The Mormon practice of posthumous baptism for deceased souls has been scrutinized in recent months after the names of Holocaust victims, prominent Jews and celebrities were found in church baptism records.

The controversy briefly touched the presidential campaign of Republican Mitt Romney, a member of the Mormon faith, when Holocaust survivor and Nobel laureate Elie Wiesel asked Romney to denounce Mormon baptisms of Holocaust victims.

Last week, Mormon president and Prophet Thomas Monson issued a letter to followers around the globe, instructing the faithful to only baptize direct ancestors. The letter included a warning about possible disciplinary action and was to be read in every Mormon congregation Sunday.

"Abuse of the system will result in the permanent loss of database access," said spokesman Purdy in the latest announcement. A vast genealogical database, with millions of names, is used to select deceased souls for baptism.

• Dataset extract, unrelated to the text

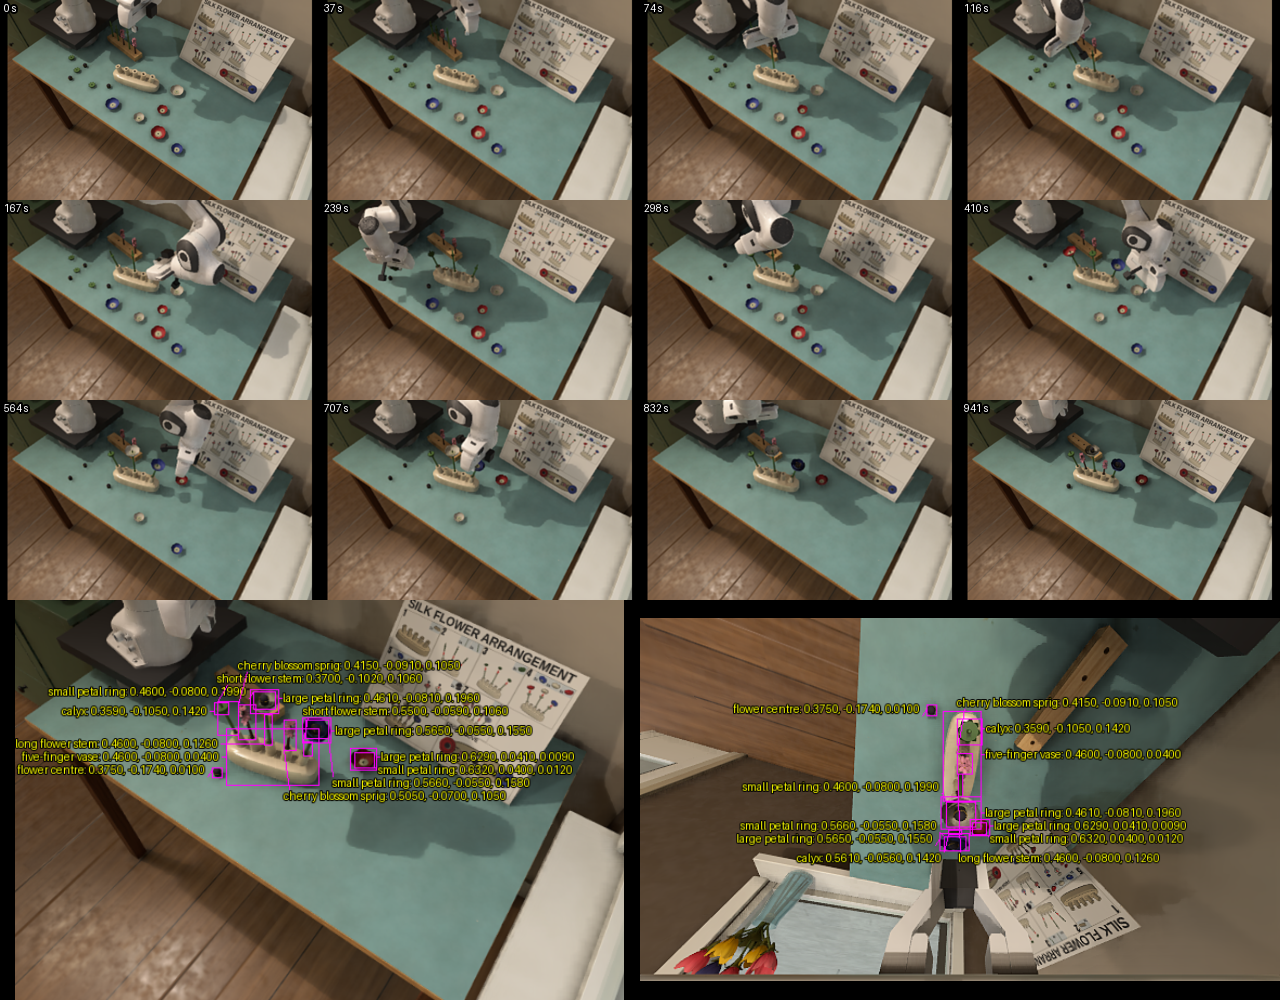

Mormons believe the rite offers eternal salvation to those who did not have the opportunity to embrace the Mormon religion during their lives. The posthumous baptisms are among the most sacred practices in the faith and Mormons believe they have no effect if the deceased souls reject them.

The new restrictions also happen to keep watchdogs from searching church baptism records and exposing controversial baptisms that Mormon leaders have promised to block since 1995.

"I have been effectively stopped," says excommunicated Mormon Helen Radkey in a story in the Salt Lake Tribune. Radkey had located in Mormon baptism records the names of Mahatma Gandhi, Holocaust victim Anne Frank, relatives of Jewish activists Elie Wiesel and Simon Wiesenthal, assassinated Wall Street Journal reporter Daniel Pearl and other prominent Jews and celebrities. She is often the source of news stories about controversial Mormon baptisms.

"Obviously, they have been very concerned about the data that has been coming out" Radkey told the Tribune and responded "of course" when reporter Derek Jensen asked is she was being targeted by the church action.

"It is ironic for someone to claim they are being targeted by the measures we have taken to prevent unauthorized submissions for baptism," responded Mormon spokesman Purdy. "We are doing exactly what we have been asked to do and what we said we would do—denying access to names that should not be submitted because they are against our policy."

But Purdy acknowledges that system may be blocking access by Radkey and says she has no official account for access to the records.

"If she, or anyone else, is misusing a Church member's identity to search for Holocaust names, then the system is set up to block those kinds of activities," Purdy says.

Jewish leaders began objecting to the baptisms to Holocaust victims in 1992. Several meetings with Mormon officials in the two decades since resulted in promises to stop the practice but it has persisted.